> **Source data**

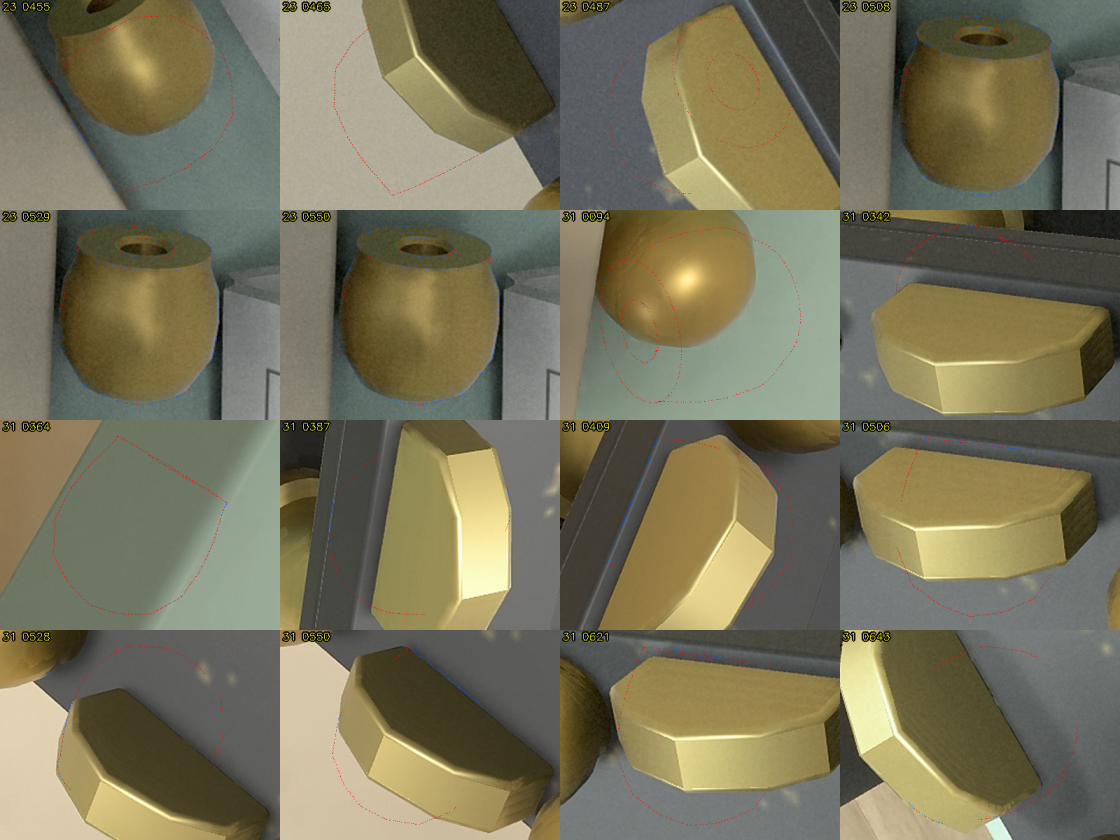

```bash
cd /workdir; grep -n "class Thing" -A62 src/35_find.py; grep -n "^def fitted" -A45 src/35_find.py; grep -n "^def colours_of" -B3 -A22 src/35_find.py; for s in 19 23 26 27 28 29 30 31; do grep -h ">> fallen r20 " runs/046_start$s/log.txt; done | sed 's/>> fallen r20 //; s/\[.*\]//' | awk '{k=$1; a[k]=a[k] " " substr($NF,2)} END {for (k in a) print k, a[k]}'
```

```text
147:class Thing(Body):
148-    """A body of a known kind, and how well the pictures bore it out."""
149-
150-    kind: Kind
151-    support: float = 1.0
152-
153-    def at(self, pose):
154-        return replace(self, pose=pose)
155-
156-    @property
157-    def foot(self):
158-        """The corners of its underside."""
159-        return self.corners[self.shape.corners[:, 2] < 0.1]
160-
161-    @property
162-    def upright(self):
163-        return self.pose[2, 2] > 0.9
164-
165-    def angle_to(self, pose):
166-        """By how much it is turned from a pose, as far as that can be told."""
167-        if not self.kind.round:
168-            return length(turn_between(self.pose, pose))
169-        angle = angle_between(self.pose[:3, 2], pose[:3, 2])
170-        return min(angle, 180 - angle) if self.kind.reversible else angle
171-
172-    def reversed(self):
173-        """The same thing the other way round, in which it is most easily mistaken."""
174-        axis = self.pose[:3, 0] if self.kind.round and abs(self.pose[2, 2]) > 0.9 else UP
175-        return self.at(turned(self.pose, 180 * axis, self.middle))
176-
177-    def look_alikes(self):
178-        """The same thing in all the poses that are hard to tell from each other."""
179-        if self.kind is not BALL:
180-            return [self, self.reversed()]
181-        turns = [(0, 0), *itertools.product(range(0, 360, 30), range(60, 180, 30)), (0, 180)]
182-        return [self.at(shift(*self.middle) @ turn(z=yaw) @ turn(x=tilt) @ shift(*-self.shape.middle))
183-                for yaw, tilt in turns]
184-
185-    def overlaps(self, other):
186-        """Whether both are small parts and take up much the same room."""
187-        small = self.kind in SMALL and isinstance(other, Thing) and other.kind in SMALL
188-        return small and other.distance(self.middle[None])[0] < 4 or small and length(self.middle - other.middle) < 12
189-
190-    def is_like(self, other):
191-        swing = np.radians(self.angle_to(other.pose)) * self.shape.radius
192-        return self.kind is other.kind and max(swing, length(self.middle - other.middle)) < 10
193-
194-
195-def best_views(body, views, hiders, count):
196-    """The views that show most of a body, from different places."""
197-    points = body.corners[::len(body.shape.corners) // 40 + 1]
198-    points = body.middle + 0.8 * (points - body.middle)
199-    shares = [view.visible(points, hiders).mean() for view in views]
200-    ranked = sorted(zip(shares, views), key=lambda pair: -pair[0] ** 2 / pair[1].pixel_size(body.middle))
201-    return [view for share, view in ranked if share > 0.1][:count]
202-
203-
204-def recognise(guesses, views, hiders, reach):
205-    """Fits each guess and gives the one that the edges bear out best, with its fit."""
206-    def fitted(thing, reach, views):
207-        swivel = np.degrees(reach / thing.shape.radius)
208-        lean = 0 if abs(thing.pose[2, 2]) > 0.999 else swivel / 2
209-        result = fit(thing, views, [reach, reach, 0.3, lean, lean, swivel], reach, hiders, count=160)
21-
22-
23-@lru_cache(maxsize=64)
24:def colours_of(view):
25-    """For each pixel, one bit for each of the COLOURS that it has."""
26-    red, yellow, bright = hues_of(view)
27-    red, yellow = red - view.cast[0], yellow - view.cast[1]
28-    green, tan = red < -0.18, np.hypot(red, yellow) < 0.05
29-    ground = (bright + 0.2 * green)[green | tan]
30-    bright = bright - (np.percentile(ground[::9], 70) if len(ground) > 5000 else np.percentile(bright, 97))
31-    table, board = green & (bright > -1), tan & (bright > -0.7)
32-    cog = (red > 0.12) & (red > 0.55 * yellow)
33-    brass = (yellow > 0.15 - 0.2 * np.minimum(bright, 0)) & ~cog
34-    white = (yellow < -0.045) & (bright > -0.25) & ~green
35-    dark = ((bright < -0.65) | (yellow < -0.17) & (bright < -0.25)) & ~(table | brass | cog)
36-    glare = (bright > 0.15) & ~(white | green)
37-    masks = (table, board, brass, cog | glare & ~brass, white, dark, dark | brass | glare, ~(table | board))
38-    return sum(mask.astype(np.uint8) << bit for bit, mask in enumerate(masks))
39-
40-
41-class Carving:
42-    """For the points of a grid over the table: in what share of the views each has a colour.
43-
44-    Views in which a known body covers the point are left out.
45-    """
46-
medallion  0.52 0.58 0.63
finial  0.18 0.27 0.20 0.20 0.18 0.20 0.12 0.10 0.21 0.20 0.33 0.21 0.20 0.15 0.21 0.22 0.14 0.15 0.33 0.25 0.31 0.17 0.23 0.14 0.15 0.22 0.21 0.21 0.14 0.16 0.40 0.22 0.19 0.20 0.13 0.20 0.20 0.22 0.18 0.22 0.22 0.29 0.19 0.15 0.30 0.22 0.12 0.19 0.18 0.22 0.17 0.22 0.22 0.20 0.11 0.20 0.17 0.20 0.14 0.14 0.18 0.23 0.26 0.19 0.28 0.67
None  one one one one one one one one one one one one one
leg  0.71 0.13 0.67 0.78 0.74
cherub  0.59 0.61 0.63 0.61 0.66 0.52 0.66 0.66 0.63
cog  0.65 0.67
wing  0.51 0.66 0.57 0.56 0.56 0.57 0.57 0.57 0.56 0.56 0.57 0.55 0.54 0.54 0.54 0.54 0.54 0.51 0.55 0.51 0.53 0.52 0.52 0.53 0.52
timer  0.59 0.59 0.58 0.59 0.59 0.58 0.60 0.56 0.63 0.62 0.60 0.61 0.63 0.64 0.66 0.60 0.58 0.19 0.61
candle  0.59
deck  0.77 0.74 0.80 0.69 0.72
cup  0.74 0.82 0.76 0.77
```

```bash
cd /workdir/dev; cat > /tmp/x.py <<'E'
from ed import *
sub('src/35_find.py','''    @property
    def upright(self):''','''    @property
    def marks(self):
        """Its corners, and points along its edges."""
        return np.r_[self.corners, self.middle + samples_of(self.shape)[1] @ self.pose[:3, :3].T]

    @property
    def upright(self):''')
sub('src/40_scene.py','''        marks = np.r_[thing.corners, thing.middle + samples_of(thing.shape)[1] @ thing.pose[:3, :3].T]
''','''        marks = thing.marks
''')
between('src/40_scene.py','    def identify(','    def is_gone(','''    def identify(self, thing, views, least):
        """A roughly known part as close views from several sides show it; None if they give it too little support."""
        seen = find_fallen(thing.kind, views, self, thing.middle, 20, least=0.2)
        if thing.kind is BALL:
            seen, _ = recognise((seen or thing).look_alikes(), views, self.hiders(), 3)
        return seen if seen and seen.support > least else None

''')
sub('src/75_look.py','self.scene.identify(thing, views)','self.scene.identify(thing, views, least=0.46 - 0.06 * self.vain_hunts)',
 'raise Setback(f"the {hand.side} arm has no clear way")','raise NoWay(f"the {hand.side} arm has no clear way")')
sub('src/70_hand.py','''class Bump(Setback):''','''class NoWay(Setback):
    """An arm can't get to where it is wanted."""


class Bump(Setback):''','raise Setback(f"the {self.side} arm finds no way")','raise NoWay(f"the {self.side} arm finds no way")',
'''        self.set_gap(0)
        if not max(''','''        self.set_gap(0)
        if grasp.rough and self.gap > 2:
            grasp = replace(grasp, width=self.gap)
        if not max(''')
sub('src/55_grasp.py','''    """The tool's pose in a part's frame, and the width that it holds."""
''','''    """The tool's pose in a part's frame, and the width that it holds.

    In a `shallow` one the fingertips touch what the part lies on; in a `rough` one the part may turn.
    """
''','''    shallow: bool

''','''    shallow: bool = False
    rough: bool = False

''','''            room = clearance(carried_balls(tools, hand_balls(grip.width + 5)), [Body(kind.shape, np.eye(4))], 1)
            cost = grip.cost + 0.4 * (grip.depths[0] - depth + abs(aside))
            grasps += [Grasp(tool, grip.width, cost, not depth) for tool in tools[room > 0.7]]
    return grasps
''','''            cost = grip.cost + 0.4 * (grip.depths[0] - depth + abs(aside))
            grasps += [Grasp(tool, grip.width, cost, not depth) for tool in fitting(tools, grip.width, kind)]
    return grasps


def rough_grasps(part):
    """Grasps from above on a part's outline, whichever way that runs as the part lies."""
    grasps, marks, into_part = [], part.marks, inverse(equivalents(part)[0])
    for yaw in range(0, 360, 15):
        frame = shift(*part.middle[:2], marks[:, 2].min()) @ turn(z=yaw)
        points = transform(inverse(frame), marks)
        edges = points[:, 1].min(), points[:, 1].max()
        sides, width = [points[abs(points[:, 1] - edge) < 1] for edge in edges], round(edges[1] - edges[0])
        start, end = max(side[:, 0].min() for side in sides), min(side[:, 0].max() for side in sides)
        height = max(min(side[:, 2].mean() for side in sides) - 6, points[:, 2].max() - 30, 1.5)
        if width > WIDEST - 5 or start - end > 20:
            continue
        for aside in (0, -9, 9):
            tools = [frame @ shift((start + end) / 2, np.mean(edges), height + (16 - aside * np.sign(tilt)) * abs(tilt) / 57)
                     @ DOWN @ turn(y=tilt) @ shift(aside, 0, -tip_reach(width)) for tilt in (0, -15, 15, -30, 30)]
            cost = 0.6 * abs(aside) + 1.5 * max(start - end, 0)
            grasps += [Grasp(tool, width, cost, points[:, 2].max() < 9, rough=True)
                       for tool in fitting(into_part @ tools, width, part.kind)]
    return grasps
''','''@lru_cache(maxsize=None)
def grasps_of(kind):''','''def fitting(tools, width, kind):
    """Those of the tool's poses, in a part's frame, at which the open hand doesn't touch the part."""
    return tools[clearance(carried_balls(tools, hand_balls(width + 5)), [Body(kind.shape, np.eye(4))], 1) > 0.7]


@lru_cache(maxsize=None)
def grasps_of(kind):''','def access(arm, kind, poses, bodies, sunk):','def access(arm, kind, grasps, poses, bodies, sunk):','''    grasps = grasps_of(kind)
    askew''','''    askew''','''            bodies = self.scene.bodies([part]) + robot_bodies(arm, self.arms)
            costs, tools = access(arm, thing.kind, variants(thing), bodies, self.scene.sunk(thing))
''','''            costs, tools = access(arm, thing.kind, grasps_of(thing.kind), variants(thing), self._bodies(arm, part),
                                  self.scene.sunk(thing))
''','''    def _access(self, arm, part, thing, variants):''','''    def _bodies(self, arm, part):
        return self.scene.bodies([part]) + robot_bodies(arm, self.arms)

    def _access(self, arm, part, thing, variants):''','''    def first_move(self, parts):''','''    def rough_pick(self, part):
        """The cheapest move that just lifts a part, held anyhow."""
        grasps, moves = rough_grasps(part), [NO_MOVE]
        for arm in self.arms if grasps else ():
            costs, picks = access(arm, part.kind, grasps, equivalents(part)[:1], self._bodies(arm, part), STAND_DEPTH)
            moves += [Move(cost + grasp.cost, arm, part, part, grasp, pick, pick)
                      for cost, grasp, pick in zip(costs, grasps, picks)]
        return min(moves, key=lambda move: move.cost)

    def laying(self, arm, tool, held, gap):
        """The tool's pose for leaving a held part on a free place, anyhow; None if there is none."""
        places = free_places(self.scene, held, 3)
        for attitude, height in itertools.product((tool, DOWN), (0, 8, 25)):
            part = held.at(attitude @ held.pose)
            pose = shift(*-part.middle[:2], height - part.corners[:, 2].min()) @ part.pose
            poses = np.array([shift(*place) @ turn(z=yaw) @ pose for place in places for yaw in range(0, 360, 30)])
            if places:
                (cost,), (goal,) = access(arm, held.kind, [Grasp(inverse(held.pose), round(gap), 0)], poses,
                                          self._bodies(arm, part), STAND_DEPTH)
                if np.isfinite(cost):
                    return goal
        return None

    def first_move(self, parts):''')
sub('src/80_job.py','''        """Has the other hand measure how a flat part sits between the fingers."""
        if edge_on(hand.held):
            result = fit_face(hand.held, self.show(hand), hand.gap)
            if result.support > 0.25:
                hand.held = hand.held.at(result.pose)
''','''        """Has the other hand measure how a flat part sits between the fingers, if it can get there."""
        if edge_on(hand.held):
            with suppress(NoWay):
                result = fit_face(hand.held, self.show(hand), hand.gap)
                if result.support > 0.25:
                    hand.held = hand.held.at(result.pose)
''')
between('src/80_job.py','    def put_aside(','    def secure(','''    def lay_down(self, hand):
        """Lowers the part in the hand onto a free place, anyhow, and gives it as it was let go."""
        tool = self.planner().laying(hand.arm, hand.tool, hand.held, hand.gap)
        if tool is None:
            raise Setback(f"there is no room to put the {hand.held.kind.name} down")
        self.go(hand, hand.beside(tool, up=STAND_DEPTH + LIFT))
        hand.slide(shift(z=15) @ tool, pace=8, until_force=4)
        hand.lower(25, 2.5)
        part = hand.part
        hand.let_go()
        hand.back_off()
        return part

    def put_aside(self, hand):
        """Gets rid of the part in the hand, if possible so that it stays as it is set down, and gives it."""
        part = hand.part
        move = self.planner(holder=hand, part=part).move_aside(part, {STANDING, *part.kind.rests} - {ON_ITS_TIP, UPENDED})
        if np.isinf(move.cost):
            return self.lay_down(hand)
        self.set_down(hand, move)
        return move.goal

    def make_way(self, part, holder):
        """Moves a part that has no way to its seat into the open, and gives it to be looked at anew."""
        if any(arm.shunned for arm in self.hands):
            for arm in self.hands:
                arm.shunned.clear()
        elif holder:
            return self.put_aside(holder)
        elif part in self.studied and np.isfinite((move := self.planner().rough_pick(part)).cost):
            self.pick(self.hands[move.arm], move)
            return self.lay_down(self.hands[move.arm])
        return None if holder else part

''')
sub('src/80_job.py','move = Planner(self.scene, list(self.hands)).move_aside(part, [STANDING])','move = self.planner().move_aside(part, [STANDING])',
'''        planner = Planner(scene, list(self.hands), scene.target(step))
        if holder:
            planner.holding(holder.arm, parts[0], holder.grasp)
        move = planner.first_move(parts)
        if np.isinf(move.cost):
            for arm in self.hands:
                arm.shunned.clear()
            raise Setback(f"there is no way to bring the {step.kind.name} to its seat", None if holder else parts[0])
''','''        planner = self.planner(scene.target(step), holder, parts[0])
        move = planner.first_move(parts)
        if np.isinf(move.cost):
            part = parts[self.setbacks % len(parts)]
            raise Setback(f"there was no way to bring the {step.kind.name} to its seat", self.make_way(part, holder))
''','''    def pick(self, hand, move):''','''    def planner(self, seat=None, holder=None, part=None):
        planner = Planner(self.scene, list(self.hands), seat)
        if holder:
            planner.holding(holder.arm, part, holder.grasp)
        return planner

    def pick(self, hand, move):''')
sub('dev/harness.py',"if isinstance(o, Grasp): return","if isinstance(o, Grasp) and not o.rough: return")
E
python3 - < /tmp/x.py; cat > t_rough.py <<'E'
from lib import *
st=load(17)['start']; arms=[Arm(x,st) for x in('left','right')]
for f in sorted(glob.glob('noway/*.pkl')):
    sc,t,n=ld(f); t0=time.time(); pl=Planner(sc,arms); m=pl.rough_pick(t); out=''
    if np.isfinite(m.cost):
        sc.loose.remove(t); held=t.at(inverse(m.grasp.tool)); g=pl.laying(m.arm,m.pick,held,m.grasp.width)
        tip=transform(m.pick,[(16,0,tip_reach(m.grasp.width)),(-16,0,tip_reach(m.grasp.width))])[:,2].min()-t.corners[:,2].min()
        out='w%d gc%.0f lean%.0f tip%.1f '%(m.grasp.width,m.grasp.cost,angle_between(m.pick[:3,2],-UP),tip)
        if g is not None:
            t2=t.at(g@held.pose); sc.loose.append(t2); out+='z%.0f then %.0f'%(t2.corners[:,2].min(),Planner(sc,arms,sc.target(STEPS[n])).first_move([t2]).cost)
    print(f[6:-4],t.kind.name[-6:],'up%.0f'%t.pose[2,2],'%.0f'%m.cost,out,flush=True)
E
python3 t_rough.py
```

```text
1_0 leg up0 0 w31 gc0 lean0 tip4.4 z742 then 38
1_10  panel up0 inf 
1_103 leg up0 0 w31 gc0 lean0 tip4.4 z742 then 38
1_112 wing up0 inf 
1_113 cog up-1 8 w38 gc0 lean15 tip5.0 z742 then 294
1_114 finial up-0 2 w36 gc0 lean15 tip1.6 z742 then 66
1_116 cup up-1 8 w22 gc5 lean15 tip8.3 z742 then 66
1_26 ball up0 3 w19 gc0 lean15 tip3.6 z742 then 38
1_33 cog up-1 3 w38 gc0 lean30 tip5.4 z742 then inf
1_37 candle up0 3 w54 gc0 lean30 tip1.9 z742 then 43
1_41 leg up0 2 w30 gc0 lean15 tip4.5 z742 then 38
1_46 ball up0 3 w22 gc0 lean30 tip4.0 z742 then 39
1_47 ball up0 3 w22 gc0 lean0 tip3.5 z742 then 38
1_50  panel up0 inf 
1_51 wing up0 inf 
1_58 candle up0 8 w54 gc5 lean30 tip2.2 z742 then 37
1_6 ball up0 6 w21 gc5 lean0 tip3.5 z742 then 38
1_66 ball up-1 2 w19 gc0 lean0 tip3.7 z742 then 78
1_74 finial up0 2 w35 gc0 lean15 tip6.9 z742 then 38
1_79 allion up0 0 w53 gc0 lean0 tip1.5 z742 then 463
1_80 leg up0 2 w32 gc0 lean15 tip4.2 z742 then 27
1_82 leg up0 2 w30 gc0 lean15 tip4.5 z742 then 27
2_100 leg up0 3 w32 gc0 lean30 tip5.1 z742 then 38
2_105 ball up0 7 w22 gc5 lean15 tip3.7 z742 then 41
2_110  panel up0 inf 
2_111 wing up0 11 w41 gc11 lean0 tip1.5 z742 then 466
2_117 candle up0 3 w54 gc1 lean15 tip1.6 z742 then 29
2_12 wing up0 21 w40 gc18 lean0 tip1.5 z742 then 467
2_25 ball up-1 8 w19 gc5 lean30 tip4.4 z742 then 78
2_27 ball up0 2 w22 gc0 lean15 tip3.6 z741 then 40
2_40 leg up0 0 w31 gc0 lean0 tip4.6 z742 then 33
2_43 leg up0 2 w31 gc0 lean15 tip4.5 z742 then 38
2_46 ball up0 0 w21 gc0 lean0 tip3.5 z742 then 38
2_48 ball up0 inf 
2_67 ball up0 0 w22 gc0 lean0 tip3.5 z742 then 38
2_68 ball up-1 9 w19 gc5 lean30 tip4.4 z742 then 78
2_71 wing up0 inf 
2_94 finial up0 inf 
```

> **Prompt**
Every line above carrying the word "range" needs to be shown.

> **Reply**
181-        turns = [(0, 0), *itertools.product(range(0, 360, 30), range(60, 180, 30)), (0, 180)]
    for yaw in range(0, 360, 15):
            poses = np.array([shift(*place) @ turn(z=yaw) @ pose for place in places for yaw in range(0, 360, 30)])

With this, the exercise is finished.